Читать «Пушкин ad marginem» онлайн - страница 105

Арам Айкович Асоян

73. А между тем будь мне благодарен – отроду ни для кого ничего не переписывал, даже для Голицыной – из сего следует что я в тебя влюблен, как кюхельбекеровский Державин в Суворова (П. А. Вяземскому, конец марта – нач. апреля 1825 г.).

74. Письмо Жуковского наконец я разобрал. Что за прелесть чертовская его небесная душа! Он святой, хотя родился романтиком, а не греком, и человеком, да еще каким! (Л. С. Пушкину, первая пол. мая 1825 г.).

75. Тебе скучно в Петербурге, а мне скучно в деревне. Скука есть одна из принадлежностей мыслящего существа. Как быть. Прощай, поэт – когда-то свидимся? (К. Ф. Рылееву, вторая пол. мая 1825 г.).

76. О Державине: «Ей-богу, его гений думал по-татарски – а русской грамоты не знал за недосугом (А. А. Дельвигу, первые числа июня 1825 г.).

77. Но ты слишком бережешь меня в отношении к Жуковскому. Я не следствие, а точно ученик его, и только тем и беру, что не смею сунуться на дорогу его, а бреду проселочной. Никто не имел и не будет иметь слога, равного в могуществе и разнообразии слогу его. В бореньях с трудностью силач необычайный (…) К тому же смешно говорить об нем, как об отцветшем, тогда как слог его еще мужает. Былое сбудется опять, а я все чаю в воскресенье мертвых (П. А. Вяземскому и Л. С. Пушкину 25 мая и около середины 1825 г.).

78. О Рылееве: «Зато «Думы» дрянь и название сие происходит от немецкого dumm, а не от польского, как казалось бы с первого взгляда (П. А. Вяземскому и Л. С. Пушкину 25 мая и около середины 1825 г.).

79. Мой милый, поэзия твой родной язык, слышно по выговору, но кто же виноват, что ты столь же редко говоришь на нем, как дамы 1807-го года на славяно-росском (П. А. Вяземскому 14 и 15 августа 1825 г.).

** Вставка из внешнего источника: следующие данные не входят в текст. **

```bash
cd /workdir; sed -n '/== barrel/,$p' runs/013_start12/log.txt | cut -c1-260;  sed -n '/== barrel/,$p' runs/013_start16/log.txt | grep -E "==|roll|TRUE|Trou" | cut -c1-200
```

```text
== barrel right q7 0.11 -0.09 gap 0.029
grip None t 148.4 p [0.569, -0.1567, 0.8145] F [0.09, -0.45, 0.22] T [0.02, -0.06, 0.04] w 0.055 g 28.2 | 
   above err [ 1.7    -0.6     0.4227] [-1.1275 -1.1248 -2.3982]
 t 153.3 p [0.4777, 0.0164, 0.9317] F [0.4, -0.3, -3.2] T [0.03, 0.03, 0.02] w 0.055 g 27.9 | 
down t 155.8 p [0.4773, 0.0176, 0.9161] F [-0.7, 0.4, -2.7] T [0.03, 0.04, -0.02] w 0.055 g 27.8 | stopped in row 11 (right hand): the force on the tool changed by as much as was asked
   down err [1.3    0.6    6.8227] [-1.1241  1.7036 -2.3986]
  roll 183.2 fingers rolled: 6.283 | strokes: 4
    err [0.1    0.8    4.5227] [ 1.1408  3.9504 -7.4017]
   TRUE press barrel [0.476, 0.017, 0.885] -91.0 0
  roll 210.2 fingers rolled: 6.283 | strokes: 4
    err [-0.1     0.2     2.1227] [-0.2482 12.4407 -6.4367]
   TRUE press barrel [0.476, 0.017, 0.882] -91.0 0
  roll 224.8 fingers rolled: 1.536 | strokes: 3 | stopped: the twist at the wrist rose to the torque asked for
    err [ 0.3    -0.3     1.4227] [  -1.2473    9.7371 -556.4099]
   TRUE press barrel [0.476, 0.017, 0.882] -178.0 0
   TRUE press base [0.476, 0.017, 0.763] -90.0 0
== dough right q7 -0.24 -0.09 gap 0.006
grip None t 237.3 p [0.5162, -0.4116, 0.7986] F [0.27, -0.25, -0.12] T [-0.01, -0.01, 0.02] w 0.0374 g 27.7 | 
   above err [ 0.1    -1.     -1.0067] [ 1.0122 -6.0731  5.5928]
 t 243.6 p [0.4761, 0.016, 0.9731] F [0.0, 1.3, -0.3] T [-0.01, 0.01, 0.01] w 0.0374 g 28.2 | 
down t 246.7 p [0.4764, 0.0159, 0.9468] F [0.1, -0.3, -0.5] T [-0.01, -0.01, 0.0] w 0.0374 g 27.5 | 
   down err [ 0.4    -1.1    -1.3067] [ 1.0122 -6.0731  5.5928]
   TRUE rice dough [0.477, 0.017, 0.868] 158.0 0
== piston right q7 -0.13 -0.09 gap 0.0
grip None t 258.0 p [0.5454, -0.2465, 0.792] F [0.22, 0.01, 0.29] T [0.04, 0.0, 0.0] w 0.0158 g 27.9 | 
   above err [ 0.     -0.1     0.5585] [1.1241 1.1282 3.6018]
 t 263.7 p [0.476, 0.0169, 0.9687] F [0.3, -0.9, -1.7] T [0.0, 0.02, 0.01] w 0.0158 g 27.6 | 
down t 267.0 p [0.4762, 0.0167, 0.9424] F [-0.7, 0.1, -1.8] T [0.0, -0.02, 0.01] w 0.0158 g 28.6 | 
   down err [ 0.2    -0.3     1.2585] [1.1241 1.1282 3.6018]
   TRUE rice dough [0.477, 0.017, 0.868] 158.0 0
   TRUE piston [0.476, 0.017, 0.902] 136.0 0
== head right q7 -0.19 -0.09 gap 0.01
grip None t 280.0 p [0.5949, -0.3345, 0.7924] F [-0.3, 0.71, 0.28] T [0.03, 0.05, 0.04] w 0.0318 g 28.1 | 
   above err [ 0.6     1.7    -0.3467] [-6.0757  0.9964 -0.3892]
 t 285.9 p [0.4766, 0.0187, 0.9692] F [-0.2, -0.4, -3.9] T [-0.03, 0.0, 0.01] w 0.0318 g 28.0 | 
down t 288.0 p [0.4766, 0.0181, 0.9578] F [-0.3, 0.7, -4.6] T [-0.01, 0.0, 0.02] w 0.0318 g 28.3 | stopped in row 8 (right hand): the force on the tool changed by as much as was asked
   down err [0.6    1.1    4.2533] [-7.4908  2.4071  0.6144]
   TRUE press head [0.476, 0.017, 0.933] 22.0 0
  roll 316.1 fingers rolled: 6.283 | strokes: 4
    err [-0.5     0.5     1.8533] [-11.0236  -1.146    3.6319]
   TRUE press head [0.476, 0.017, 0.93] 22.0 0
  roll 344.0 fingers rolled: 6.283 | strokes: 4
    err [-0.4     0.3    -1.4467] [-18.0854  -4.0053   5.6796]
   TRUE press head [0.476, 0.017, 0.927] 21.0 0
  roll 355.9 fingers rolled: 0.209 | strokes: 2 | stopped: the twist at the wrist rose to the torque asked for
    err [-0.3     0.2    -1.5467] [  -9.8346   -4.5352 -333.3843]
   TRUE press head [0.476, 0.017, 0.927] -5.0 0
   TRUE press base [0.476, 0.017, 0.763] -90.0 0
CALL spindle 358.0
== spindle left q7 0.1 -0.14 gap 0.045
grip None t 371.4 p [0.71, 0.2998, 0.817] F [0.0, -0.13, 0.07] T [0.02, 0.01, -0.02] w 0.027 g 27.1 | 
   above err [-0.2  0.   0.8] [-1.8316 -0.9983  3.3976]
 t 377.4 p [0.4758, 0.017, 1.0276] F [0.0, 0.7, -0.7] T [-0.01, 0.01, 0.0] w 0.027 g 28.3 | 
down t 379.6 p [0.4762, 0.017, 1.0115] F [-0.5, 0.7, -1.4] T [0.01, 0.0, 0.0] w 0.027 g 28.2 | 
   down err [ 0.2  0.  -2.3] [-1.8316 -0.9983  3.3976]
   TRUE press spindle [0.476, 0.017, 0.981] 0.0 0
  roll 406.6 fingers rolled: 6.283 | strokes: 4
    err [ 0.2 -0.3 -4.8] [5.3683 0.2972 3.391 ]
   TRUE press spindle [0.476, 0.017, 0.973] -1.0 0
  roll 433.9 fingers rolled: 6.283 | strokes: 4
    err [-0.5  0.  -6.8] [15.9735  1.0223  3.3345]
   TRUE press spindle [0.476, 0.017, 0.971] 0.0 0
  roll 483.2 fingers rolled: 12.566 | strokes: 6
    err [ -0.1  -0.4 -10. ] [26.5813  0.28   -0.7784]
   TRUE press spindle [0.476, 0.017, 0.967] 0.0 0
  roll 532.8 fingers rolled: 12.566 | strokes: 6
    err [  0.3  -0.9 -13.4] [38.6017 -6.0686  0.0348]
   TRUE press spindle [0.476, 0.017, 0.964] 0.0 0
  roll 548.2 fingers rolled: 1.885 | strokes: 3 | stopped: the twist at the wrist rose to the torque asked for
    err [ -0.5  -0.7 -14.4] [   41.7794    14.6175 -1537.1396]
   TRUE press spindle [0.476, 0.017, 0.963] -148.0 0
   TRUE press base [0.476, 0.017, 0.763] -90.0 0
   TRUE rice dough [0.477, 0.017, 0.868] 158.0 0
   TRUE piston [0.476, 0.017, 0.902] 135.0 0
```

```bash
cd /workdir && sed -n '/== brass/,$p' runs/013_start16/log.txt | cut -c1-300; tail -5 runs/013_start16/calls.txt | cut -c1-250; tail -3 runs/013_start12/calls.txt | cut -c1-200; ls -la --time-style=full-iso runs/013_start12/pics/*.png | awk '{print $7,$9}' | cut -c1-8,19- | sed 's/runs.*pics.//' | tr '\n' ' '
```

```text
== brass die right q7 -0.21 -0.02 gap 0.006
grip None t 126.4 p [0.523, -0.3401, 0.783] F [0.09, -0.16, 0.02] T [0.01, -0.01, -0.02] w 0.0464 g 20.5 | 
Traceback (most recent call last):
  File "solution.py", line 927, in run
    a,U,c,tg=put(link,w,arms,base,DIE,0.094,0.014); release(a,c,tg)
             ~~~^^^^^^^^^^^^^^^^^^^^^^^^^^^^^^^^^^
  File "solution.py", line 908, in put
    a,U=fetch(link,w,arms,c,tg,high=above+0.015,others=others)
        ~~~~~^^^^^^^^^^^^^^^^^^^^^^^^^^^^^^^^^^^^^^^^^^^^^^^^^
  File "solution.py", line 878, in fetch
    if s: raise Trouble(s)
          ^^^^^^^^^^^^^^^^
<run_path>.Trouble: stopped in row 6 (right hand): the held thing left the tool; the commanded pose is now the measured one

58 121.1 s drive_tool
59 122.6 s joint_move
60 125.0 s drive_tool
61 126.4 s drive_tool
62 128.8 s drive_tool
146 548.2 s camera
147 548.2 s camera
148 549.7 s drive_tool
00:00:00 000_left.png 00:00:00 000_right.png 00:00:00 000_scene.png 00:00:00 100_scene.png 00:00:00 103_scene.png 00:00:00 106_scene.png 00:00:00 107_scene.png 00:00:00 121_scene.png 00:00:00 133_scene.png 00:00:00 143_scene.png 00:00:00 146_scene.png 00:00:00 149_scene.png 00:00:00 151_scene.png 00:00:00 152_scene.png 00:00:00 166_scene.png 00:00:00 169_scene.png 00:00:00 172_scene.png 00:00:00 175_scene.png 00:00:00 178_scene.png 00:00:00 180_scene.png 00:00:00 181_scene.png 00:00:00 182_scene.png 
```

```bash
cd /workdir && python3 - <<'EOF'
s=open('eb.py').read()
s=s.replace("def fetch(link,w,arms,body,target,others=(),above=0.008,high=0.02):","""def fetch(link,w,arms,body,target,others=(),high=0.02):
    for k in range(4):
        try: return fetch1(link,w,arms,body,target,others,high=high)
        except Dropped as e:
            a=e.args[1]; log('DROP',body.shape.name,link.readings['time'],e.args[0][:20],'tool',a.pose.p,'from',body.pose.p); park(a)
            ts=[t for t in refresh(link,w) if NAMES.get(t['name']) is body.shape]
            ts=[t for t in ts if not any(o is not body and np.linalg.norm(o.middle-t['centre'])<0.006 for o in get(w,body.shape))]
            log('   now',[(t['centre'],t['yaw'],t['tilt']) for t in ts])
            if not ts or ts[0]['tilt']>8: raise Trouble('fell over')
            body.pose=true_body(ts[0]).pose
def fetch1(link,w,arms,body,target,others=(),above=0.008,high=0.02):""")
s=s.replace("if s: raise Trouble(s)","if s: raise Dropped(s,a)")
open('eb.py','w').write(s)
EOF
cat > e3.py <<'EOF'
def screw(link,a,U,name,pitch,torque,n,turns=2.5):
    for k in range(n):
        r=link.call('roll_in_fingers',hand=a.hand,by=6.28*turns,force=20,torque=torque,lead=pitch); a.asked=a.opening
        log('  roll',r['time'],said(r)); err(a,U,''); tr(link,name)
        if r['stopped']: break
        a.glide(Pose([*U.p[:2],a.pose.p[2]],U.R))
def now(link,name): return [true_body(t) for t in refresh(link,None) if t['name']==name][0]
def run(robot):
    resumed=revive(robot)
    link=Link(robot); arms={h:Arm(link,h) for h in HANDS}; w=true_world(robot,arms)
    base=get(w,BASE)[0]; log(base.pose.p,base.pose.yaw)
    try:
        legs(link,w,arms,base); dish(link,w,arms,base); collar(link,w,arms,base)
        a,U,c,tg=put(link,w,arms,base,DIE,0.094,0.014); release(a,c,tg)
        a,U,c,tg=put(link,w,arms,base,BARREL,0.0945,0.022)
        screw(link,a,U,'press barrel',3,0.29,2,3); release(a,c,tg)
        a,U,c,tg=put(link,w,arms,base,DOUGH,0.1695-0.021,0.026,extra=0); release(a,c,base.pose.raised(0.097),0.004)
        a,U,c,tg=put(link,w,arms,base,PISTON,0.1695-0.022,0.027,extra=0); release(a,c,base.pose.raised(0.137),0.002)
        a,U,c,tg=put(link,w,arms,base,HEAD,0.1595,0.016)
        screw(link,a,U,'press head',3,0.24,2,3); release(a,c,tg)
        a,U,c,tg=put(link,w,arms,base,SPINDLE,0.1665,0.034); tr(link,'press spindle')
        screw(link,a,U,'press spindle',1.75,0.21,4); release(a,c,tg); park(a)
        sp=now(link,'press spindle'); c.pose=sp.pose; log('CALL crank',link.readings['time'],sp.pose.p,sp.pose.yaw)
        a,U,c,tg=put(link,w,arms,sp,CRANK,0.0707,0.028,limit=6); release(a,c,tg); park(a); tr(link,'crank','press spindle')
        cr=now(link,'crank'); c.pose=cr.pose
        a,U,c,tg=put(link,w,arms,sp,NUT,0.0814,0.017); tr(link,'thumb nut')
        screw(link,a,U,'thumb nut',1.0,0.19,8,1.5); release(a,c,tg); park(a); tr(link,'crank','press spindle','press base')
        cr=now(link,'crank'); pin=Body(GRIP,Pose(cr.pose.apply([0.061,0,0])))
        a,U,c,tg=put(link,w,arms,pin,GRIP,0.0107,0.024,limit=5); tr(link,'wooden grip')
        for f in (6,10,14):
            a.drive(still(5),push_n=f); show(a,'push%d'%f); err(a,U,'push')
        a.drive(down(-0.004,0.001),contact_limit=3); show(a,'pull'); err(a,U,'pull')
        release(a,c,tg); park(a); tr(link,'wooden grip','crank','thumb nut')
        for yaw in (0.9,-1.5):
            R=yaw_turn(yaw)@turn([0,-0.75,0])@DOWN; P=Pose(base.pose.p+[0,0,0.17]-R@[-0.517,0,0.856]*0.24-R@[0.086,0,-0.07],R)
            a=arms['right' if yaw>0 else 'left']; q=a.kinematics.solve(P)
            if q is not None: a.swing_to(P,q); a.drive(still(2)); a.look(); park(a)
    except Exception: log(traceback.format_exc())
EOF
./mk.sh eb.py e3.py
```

80. Наша связь основана не на одинаковом образе мыслей, но на любви к одинаковым занятиям (П. А. Катенину, первая пол. сентября 1825 г.).

81. Ты уморительно критикуешь Крылова; молчи, то знаю я сама, да эта крыса мне кума. Я назвал его представителем духа русского народа, – не ручаюсь, чтоб отчасти он не вонял – В старину наш наррод назывался смерд (см. господина Карамзина). Дело в том, что Крылов преоригинальная туша, граф Орлов дурак, а мы разини и пр. и пр.(П. А. Вяземскому, около 7 ноября 1825 г.).

82. Разговор наш похож на предисловие г-на Лемонте. Мы с тобою толкуем – лишь о Полевом да Булгарине – а они несносны и в бумажном переплете. Ты умен, о чем ни заговори – а я перед тобой дурак дураком. Условимся, пиши мне и не жди ответов (П. А. Вяземскому, вторая пол. ноября 1825 г.).

83. Зачем жалеешь ты о потере записок Байрона? Черт с ними! Слава богу, что потеряны. Он исповедовался в своих стихах, невольно, увлеченный восторгом поэзии. В хладнокровной прозе он бы лгал, хитрил, то старясь блеснуть искренностью, то марая своих врагов. Его бы уличили, как уличили Руссо – а там злоба и клевета снова бы торжествовали (П. А. Вяземскому, вторая пол. ноября 1825 г.).